В общем Бухара и Коканд – «варварские ханства», полные «усобиц, злодейств и неправды»56, фанатизма57, прежде всего потому, что в них царит ислам. Но зато у туркмен «почти не видно мечетей и очень мало мулл»58; вследствие этого здесь «духовная борьба с таким нетвердым и малоискренним мусульманством далеко не так трудна, как с закоренелым фанатизмом мусульманских учителей в коренных очагах ислама, каковы, например, Самарканд, Бухара или хотя бы наша Казань»59. Равным образом фактически «почти не имеют никакой религии» (они «настолько же мусульмане, насколько фетишисты-язычники) киргизы (казахи)60. Потому они-то и туркмены представляют «самое благодарное поле для привития им христианской религии и христианской цивилизации — тем более что русским они привыкли верить больше, чем всякому другому европейцу, и что русские как-то особенно умеют сживаться с азиатским дикарем и приучать этого дикаря сживаться с ним»61.

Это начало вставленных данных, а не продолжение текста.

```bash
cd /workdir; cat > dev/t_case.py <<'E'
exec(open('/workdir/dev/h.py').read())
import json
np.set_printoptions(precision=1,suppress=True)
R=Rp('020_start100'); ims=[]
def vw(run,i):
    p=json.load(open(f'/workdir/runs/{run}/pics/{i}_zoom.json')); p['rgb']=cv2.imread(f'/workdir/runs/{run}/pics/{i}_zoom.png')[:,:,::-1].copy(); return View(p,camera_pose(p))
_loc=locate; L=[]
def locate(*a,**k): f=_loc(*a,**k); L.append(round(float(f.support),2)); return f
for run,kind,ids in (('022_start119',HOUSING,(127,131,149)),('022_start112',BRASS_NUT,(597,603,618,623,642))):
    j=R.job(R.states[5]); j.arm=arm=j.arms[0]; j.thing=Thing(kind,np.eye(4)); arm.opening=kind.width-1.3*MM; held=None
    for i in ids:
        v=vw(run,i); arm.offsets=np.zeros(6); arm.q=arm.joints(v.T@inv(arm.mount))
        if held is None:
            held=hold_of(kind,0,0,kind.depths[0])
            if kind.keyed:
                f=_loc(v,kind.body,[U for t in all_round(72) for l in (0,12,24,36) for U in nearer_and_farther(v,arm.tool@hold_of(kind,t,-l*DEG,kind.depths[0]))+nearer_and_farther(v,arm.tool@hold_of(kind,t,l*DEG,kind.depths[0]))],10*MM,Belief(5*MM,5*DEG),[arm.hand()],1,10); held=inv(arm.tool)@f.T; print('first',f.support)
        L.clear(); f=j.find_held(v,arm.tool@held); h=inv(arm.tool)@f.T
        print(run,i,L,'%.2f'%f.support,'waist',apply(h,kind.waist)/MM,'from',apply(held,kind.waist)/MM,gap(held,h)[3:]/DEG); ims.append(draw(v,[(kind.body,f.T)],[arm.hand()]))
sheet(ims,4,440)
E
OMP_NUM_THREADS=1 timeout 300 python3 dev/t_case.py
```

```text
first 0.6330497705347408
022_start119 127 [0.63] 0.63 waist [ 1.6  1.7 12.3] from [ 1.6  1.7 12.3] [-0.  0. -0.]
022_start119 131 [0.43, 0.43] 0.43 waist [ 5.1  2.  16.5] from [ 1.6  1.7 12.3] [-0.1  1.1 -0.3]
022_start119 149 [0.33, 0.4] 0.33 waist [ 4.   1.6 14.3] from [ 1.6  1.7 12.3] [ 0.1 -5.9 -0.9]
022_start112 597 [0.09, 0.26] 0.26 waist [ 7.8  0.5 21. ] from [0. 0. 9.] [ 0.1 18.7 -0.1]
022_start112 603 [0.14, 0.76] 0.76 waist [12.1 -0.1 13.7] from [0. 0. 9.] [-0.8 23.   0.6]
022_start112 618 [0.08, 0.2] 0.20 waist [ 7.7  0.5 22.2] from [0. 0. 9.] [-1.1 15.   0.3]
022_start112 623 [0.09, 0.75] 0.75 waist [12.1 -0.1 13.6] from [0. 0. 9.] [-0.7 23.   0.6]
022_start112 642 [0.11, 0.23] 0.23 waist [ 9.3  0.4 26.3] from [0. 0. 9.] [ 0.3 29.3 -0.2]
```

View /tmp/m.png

И все же Марков довольно пессимистически относится к возможностям христианизации «хотя бы» туркмен и киргизов: откровенно завидуя активности католицизма, он с печалью фиксирует крайне слабую миссионерскую деятельность православной церкви в Средней Азии. К тому же, с его точки зрения, «значительная вина ложится и на долго правивших этим краем генерал-губернаторов с немецкими фамилиями (быть может, и немецкой веры?)62».

Несомненно, Марков имеет здесь в виду в первую очередь знаменитого фон Кауфмана. О последнем мы поговорим в этой же главе и убедимся, что автор «России в Средней Азии» был не прав, противопоставляя этого во всех отношениях недюжинного государственного деятеля тем «русским администраторам», у которых есть «чуткое национально-русское чувство»63.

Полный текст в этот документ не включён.